The General then dismissed us without a word about the noon meeting. Humphreys, Walker, and I looked at each other. How could this be? We all intended to go to the meeting. We knew the General had signaled his intent earlier in the week not to attend the meeting, but not to even mention it seemed a little much. Was it possible the General did not care about what happened at noon? Maybe there was some plan afoot that he was keeping to himself.

Just a few minutes later, however, the General opened his study door, waved me in, and sat down in his chair. “Josiah, go up to the Temple, take detailed notes, and bring them back here. It will be good to have a record of everything that transpires.” I looked at him for further orders, but the General had returned to writing what appeared to be a letter, although in very large script. I hesitated. Did I have the courage to ask him what he expected to come of the meeting? The General finally looked up and gave me that stare with which all his aides were familiar. It was a stare that conveyed impatience, the feeling that you were imposing on his time, and the question of why you weren’t following orders.

“Yes, General,” I said and then retired.

I stumbled back to my desk. My first thought was that the General obviously did not plan on attending the meeting. Did this mean he was just going to stand aside and let Gates’s aides take over the leadership of the mutiny and propel it forward? My fellow aides did not believe this possible—maybe the General had supporters who would speak against such an outcome. Then another thought occurred to me. Perhaps the General had lined up supporters who would lead the meeting, endorse the anonymous letters, and ask him to command the army’s march on Philadelphia to take over the government? I remembered the General had absented himself from the meeting of the Continental Congress when he had been chosen commanding general so that no one would claim he had influenced the proceedings. Was he pursuing the same tactic now? He could explain to any later critics of the government takeover that he was not present and did not influence the army’s decision, that only reluctantly had he accepted the army’s desire that he should lead it to enforce its just claims.

We aides started walking toward the Temple a little after ten a.m.

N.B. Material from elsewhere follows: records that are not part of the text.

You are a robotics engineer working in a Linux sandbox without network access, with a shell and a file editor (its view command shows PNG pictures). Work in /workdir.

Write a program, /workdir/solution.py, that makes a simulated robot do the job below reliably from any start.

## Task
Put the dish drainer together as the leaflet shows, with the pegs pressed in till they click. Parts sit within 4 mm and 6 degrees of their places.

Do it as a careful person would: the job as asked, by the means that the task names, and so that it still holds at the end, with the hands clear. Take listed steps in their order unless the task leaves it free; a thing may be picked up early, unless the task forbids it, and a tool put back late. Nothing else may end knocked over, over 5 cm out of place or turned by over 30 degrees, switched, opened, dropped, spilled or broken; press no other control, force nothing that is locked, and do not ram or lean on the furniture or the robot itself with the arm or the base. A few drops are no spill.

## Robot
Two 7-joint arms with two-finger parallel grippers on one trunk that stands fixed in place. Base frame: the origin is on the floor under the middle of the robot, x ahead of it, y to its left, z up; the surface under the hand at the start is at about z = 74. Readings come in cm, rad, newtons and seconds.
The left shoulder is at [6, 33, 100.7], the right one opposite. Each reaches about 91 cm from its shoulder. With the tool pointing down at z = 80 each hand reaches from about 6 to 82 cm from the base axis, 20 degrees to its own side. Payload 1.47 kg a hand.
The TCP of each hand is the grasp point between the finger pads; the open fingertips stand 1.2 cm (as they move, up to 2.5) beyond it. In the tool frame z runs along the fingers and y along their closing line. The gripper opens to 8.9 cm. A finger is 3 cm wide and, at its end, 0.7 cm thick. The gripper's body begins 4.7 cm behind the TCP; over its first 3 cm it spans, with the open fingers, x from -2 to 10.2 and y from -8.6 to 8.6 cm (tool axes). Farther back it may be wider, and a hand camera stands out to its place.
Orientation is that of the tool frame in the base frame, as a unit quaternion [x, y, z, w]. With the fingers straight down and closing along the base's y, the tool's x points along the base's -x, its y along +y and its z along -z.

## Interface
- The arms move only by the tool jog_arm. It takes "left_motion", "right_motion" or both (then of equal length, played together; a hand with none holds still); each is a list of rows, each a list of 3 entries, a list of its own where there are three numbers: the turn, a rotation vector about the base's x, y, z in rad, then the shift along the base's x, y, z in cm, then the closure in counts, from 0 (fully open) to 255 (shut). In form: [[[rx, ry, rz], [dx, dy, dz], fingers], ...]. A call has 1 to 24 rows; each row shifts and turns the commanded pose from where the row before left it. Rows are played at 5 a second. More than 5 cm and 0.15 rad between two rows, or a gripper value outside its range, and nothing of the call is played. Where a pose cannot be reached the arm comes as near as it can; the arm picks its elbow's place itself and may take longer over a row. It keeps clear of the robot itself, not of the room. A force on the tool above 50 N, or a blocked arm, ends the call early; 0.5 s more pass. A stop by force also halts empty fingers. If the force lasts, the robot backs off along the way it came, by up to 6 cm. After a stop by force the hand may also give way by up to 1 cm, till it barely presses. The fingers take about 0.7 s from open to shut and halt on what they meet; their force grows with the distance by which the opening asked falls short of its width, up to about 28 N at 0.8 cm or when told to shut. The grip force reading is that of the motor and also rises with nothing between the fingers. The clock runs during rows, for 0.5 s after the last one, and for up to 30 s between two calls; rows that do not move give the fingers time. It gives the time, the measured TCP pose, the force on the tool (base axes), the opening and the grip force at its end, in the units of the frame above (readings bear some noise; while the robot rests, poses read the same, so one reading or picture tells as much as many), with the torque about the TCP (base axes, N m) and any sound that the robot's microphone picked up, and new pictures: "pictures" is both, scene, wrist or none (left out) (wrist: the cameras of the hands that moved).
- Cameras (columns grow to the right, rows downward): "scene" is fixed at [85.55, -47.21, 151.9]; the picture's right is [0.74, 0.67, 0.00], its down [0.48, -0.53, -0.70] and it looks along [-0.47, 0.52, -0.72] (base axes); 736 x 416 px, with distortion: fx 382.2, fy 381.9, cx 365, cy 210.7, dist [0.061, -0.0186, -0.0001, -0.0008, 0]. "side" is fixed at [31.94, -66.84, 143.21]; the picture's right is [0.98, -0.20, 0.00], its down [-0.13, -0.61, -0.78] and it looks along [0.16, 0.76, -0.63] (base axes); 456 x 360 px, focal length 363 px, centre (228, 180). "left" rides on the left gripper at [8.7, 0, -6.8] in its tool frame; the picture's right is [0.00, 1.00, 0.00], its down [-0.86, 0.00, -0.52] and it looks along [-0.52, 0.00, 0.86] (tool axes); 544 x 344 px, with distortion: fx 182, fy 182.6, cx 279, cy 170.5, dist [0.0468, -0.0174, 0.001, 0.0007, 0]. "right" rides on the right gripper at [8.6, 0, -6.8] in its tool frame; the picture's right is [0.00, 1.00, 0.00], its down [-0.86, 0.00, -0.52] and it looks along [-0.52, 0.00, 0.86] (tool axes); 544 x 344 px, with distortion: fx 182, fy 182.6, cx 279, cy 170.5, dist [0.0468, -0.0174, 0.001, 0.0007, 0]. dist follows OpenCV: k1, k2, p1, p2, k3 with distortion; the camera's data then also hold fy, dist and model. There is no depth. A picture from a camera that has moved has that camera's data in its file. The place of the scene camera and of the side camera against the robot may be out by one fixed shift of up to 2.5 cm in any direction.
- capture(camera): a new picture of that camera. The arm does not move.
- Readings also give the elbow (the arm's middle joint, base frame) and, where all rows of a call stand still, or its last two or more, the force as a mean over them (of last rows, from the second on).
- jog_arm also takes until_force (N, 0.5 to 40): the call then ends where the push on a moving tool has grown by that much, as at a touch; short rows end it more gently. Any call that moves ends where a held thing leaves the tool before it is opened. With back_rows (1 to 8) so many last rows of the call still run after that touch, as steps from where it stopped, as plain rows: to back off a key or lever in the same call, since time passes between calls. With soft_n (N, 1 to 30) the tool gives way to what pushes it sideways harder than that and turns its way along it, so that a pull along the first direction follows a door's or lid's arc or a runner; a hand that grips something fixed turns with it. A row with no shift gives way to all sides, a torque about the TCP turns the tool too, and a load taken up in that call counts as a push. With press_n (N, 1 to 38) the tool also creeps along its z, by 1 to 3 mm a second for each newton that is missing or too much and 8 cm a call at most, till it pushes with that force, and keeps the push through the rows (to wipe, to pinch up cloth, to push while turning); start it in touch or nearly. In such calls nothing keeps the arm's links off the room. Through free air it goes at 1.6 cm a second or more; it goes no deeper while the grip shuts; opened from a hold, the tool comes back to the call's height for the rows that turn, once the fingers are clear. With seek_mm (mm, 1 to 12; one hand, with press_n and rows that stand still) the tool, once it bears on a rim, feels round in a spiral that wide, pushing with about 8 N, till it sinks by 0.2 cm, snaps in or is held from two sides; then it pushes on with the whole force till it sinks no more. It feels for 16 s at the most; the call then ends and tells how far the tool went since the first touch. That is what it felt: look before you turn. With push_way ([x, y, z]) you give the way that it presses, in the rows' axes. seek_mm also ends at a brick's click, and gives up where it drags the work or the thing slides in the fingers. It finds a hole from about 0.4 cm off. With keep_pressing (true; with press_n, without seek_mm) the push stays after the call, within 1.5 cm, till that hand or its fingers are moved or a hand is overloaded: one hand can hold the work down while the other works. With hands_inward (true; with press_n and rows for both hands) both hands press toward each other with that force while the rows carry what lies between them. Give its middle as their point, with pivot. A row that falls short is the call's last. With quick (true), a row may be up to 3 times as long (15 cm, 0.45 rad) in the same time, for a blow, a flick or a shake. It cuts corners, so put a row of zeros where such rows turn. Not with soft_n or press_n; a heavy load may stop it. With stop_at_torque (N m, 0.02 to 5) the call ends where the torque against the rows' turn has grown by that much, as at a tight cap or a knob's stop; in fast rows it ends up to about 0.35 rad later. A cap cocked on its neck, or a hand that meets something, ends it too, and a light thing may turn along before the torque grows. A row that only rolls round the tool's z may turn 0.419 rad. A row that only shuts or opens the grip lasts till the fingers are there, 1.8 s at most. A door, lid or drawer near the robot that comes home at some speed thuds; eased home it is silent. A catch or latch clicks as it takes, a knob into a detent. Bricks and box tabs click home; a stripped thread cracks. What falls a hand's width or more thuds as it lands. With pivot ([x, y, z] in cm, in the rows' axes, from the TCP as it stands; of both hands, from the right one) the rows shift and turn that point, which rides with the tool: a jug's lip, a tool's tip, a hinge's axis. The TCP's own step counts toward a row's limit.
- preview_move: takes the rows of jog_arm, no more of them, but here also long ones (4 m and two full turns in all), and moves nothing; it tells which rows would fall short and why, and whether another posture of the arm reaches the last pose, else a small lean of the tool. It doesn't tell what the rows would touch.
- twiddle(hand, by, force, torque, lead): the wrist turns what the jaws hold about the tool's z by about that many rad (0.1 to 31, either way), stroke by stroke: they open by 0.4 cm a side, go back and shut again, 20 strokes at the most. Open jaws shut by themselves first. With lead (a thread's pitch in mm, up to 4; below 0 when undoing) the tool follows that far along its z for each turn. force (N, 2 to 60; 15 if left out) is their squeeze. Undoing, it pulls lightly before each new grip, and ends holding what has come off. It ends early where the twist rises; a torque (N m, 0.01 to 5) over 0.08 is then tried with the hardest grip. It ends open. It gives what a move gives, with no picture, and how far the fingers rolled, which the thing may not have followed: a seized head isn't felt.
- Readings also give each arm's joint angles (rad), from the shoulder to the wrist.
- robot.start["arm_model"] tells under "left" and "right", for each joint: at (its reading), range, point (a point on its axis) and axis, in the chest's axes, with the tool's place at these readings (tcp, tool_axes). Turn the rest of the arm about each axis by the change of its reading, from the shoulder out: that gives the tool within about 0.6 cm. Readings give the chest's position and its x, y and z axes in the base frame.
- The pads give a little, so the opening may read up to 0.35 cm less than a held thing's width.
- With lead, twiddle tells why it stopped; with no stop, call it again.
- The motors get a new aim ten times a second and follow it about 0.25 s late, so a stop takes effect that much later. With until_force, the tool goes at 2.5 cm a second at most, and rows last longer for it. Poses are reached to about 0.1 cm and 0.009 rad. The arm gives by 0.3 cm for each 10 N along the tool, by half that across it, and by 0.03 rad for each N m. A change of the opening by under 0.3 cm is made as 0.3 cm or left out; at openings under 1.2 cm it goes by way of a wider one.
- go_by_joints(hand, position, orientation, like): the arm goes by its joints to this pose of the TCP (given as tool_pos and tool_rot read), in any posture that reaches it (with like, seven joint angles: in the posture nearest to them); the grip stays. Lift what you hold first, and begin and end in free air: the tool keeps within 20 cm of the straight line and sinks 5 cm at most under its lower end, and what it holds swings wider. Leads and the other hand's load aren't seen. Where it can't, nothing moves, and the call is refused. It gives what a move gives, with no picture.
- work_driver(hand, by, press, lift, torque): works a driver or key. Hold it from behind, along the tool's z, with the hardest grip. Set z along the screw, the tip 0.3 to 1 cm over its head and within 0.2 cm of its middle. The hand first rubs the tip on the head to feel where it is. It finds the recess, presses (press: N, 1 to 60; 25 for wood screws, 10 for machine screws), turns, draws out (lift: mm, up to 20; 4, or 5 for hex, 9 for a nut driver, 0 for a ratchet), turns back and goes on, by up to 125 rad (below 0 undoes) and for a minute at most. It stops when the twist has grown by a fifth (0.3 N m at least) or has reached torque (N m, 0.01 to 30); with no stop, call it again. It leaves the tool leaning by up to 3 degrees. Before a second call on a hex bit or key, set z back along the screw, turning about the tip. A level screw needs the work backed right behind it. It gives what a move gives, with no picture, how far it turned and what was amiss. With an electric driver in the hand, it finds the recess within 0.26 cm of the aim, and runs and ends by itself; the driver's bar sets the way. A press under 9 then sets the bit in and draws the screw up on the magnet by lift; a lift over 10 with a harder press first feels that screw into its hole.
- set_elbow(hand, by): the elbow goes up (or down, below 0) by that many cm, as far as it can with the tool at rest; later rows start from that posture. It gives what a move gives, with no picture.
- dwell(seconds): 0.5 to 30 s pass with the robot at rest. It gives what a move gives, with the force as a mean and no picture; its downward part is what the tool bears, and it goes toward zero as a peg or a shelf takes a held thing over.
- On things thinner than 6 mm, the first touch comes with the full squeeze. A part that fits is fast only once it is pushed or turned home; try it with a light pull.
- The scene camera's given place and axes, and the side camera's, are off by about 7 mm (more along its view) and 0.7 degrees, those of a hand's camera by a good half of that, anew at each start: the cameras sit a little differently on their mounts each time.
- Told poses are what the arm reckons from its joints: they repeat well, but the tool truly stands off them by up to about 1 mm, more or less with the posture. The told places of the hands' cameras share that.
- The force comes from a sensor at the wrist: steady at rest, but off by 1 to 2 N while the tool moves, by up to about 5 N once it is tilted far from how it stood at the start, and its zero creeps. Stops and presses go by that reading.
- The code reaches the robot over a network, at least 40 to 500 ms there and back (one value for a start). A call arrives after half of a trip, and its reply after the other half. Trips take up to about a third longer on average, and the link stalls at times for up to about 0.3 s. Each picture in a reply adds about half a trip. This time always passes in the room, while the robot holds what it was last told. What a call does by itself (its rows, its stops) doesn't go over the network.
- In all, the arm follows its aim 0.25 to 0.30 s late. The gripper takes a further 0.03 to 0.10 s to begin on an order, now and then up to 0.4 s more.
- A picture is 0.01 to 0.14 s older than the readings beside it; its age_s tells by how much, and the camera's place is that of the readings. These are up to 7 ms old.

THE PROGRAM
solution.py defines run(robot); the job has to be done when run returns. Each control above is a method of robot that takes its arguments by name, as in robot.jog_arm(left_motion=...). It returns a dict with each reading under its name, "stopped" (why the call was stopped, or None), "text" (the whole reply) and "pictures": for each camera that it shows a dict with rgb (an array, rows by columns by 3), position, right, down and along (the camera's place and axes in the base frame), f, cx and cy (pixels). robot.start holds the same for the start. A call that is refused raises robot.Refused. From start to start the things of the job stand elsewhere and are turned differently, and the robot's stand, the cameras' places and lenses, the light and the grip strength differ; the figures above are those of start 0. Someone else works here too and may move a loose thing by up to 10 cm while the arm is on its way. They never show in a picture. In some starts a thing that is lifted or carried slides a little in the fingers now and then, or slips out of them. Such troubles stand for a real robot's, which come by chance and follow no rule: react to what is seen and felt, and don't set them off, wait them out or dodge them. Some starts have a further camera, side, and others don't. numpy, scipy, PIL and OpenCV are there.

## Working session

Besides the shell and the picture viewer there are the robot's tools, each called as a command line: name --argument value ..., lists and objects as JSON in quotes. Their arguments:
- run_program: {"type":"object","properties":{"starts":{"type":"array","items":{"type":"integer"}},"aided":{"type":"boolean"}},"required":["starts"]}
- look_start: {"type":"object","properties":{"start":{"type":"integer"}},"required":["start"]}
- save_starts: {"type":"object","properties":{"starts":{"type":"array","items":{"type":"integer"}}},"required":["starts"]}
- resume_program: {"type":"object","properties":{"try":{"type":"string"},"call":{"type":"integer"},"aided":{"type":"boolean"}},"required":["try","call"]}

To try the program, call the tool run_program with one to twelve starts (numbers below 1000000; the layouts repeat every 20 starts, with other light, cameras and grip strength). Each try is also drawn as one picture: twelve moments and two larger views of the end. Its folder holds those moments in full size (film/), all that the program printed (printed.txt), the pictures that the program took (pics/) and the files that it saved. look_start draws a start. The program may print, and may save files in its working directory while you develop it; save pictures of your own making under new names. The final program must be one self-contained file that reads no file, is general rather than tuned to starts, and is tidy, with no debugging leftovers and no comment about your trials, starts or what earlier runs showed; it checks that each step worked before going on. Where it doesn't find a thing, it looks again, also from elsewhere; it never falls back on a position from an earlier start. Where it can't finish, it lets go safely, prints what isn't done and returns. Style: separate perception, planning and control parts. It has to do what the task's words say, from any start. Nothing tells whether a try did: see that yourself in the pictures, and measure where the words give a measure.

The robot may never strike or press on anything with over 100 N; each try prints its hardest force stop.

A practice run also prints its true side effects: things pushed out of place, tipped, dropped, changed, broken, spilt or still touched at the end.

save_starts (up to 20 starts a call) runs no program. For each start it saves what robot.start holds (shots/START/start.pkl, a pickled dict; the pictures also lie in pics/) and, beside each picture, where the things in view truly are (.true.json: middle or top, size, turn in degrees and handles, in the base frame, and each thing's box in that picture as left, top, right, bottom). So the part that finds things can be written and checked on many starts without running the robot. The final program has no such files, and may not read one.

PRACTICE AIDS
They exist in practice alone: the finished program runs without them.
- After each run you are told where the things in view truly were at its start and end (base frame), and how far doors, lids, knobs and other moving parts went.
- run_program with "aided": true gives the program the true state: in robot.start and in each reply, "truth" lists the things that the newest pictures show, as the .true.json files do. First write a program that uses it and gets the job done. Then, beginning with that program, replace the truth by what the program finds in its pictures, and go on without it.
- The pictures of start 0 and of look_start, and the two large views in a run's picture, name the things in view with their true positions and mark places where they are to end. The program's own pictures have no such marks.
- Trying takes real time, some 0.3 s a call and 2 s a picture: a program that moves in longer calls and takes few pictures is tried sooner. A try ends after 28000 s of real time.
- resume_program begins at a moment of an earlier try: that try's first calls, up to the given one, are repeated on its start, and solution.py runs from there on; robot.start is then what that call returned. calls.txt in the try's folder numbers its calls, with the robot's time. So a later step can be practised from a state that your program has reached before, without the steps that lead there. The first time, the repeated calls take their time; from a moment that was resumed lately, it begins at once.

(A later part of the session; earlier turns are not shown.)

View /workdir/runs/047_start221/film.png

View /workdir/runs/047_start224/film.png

It was almost a two-hour walk, and earlier in the war we might have ridden, but now we were trying to save forage for the horses. Looking at Humphreys’s and Walker’s faces, I believed they shared my anticipation and dread about what was going to take place. One of us mentioned how it was March 15, the ides of March, but none of us speculated, at least out loud, on the connection to the date when Brutus killed Caesar and tried to overthrow the Roman government. Was Gates playing the role of Brutus and stabbing the General? Was the General playing the role of Cato and defending the republic against Caesar? Or was the General playing the role of Brutus, and if so, stabbing whom? With my head spinning, I decided that such historical analogies, while interesting, led me nowhere.

I admit I was as nervous as before any battle, perhaps more so. Soon I could see the streams of officers ascending the hill to the long, one-story, dark-wood Temple. The coterie of General Gates’s aides was just ahead of me. Majors John Armstrong Jr., Christopher Richmond, and William Barber; Colonels Moore and Stewart; and Lieutenant Colonel James Hughes were in a group. I did not see General Gates, but I was surprised to see that surgeon William Eustis and Quartermaster General Timothy Pickering were with them. Pickering had earlier served briefly as an aide to the General. Their circle was wider than I had thought. While most of the officers walking up the hill seemed rather sober and grim, I thought, perhaps mistakenly, that the Gates group seemed rather jaunty and assured, as if they knew what was about to take place.